R: k-nearest neighbours classification

Question

I am trying to split up some emails on either announcements ("call for") as well as discussions ("discussions") in two groups using k-nearest neighbour classification. I suppose this could be done using

knn(train, test, cl, k = 1, l = 0, prob = FALSE, use.all = TRUE)

I already have the document term matrix mails. I have no idea how I could construct the train, test matrices and cl factor using this document term matrix. I can't find any good examples, and don't understand the one on http://stat.ethz.ch/R-manual/R-devel/library/class/html/knn.html. Is there anyone who can point me in the right direction?

UPD

The whole TermDocumentMatrix is located at dl.dropboxusercontent.com/u/20641416/data

Answer 1

Well, I cannot solve your problem, since I have no sample data.

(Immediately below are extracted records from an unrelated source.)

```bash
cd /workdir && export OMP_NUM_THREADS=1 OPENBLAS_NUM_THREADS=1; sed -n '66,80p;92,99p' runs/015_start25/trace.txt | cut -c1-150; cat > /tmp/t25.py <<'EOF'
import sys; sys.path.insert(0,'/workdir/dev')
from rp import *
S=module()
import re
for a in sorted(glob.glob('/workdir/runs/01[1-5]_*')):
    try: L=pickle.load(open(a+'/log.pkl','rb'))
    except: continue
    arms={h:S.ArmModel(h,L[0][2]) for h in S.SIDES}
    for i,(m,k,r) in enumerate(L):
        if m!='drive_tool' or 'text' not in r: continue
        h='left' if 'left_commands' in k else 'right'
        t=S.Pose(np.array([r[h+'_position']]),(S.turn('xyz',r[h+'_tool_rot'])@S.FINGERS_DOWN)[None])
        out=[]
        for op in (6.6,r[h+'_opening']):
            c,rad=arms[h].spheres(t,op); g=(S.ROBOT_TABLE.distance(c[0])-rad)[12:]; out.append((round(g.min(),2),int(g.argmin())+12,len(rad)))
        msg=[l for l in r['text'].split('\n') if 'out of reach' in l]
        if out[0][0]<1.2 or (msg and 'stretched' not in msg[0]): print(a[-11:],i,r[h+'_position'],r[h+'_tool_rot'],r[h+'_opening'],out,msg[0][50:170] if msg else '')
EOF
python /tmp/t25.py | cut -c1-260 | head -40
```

However, I can clarify the example in the documentation for you, so you can start off with an idea of what's going on.

• train is the "benchmark" data, for which the classification is already known. It will be used to form the knn structure, which will allow you to make future predictions.

• cl are the correct answers for the training dataset.

Here a built-in dataset iris is used to simulate "known data". The train dataset is taken so that there is an equal number of each species (s - Setosa, c - Versicolor, v - Virginica).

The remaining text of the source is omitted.